Unexpected parallels between SaPI replication initiators and conserved SCC ORFs
Rice, Phoebe A.   
University of Chicago, Chicago, IL, United States

This project will investigate a new hypothesis regarding how the mobile genetic element (SCCmec) that carries methicillin resistance spreads among S. aureus strains: We propose that it encodes previously unsuspected functionality for its own replication, which would enhance the efficiency of any horizontal gene transfer mechanism. MRSA (methicillin resistant S. aureus) is a serious and growing public health problem. The recombinases that integrate and excise the SCCmec element into and out of the host genome have been identified and are under study in our lab. However, nothing is known about the events between excision from one genome and appearance in another. While analyzing the conserved ORFs that flank recombinase genes, we realized that some of are likely to have functions in DNA replication.
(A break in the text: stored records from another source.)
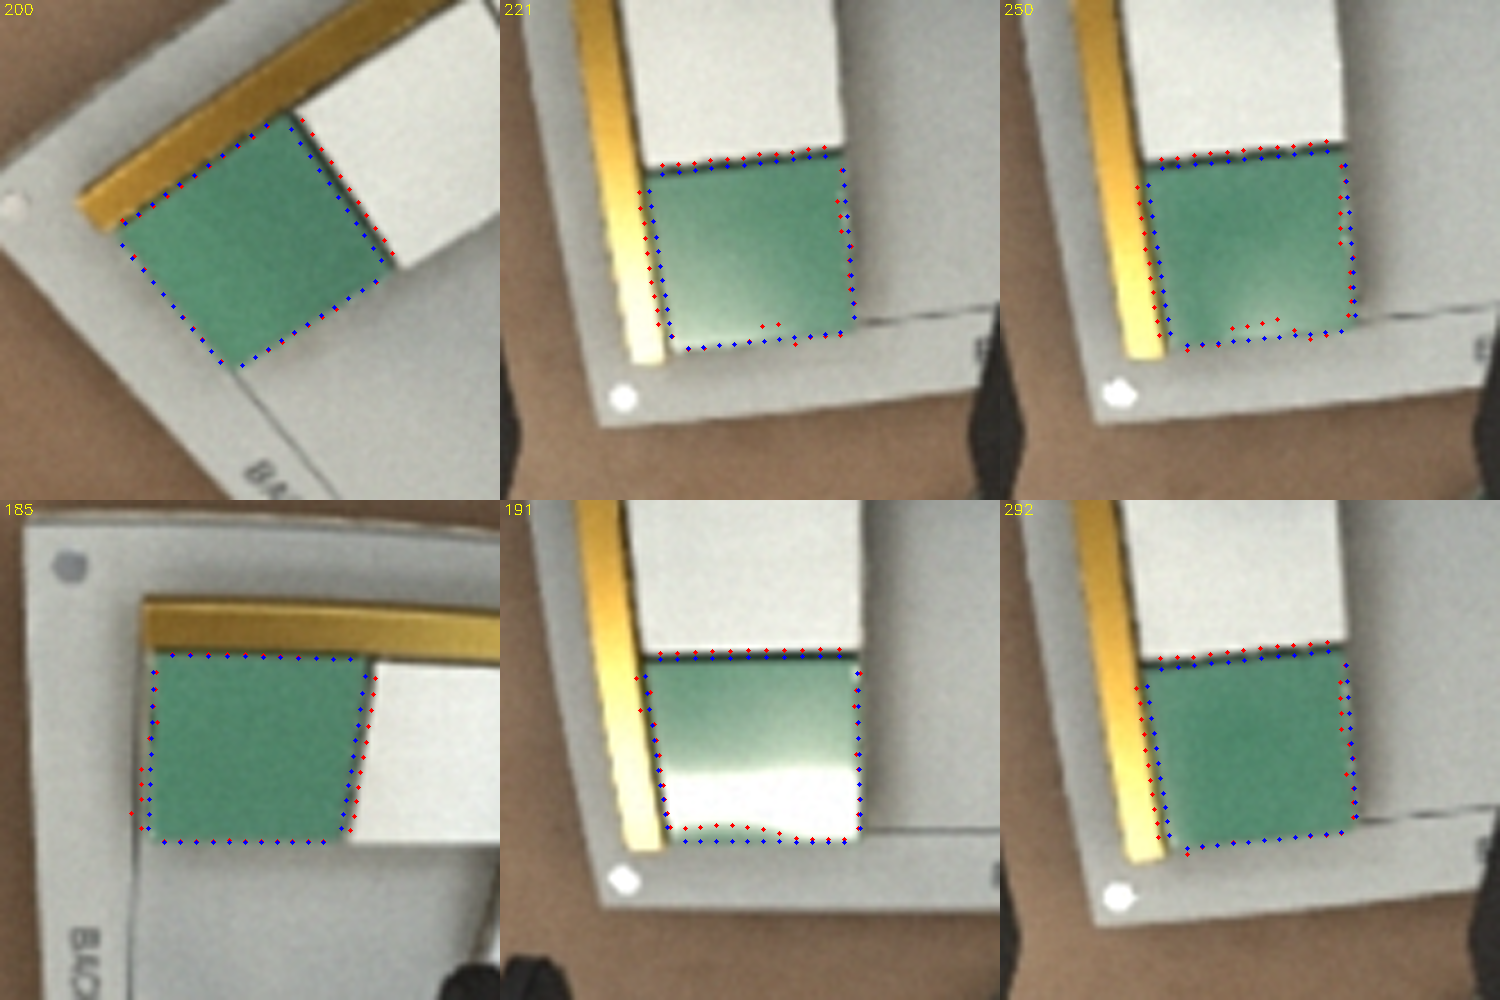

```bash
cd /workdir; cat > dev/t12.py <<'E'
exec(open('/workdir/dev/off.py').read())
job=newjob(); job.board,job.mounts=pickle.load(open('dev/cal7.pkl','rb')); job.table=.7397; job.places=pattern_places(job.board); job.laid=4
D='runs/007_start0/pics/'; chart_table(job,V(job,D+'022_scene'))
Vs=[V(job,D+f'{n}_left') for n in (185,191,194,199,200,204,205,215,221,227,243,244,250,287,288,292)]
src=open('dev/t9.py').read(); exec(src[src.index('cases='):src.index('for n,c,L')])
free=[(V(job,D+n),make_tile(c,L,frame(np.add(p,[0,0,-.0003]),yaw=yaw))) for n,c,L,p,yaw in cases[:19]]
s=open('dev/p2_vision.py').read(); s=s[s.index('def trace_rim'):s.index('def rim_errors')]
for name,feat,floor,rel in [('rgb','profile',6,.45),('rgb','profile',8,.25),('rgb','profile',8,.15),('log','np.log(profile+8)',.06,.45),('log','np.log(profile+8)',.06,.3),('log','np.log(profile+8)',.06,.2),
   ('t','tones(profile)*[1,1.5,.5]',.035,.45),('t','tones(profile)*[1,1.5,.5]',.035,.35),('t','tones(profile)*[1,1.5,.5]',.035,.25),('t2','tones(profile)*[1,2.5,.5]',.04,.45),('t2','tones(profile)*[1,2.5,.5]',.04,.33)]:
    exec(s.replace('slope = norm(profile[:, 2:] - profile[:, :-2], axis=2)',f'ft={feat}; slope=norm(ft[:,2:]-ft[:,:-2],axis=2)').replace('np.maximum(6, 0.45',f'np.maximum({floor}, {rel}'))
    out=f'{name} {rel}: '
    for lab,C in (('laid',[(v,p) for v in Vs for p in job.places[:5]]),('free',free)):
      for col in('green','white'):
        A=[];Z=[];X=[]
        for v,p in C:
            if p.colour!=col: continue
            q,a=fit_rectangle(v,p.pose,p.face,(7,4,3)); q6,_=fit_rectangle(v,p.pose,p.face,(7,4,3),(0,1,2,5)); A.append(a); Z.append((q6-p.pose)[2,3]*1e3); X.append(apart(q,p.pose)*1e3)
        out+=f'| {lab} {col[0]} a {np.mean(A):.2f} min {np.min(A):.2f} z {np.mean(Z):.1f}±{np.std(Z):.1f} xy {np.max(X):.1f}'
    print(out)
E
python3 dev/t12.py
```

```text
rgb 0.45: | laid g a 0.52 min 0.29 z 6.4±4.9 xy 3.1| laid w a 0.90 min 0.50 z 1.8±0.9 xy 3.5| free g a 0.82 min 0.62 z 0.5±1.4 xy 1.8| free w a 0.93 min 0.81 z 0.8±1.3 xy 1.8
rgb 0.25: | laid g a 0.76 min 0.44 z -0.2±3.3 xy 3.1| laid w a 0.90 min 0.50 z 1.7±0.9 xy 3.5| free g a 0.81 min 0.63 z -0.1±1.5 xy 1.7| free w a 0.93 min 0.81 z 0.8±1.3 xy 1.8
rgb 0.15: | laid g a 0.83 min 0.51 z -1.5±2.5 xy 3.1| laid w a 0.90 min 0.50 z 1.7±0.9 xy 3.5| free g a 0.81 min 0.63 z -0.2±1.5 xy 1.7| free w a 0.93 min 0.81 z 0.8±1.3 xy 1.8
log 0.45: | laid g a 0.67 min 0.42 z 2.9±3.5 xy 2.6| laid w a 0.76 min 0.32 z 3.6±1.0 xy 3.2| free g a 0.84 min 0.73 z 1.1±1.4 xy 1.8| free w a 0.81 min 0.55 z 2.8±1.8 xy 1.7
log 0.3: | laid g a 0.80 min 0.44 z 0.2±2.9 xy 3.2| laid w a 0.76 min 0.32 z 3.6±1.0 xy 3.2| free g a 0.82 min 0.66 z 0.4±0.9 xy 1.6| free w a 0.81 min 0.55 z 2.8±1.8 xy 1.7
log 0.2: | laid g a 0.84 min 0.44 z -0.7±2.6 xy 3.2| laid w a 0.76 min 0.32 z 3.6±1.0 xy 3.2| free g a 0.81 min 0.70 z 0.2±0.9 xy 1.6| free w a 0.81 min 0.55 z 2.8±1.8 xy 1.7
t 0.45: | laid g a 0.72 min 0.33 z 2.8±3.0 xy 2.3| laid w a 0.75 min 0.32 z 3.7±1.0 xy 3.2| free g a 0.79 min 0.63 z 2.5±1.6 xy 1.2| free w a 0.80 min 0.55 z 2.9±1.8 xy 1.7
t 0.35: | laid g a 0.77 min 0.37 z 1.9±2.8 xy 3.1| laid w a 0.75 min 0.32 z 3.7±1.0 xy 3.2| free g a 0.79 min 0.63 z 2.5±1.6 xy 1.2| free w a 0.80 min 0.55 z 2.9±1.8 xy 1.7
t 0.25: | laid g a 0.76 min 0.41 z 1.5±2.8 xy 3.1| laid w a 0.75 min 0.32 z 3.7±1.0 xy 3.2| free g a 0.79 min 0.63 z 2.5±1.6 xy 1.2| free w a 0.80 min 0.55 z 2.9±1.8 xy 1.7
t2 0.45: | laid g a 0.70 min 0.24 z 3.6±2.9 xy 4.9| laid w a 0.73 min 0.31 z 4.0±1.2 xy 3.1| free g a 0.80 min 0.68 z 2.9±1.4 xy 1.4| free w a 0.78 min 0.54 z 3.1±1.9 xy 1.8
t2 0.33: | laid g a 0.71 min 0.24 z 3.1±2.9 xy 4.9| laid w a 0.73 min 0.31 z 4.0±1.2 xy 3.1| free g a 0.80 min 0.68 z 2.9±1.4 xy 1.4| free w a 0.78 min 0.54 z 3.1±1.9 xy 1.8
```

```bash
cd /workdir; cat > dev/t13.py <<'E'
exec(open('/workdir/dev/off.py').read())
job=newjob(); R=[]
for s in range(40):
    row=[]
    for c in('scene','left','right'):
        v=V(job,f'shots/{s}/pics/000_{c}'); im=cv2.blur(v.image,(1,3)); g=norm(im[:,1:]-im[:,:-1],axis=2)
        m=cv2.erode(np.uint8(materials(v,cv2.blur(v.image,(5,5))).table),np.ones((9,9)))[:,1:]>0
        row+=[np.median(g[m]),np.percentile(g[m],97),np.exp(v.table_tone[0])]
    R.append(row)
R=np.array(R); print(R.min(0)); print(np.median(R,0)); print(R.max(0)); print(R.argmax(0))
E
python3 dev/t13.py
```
This proposal focuses on a large putative ATPase (Cch) that we discovered is related to the known replication initiation proteins encoded by S. aureus pathogenicity islands (SaPIs). Our preliminary structural and biochemical data suggest that the SCCmec protein in question (Cch) is a self-loading helicase whose closest homologs in the ATPase domain are, surprisingly, the eukaryotic and archaeal replicative MCM helicases. Thus we have determined the first structure of that type of helicase in the active ring form. This work will change how people think about SCCmec elements and how they spread methicillin resistance and will provide new model systems for understanding mechanisms of self-loading and MCM-like helicases.
Aim 1 : Structural understanding of Cch Aim 2: How structurally similar / different are the subtypes of SaPI / SCC replication initiator? Aim 3: What are the biochemical activities of Cch and SaPI3 rep?

Public Health Relevance

MRSA (methicillin resistant S. aureus) is a growing public health problem. This project will use crystallography and biochemistry to investigate a new hypothesis regarding how the mobile genetic element (SCCmec) that carries methicillin resistance spreads among S. aureus strains: We propose that it encodes functionality for its own replication, which would enhance the efficiency of horizontal gene transfer to new strains.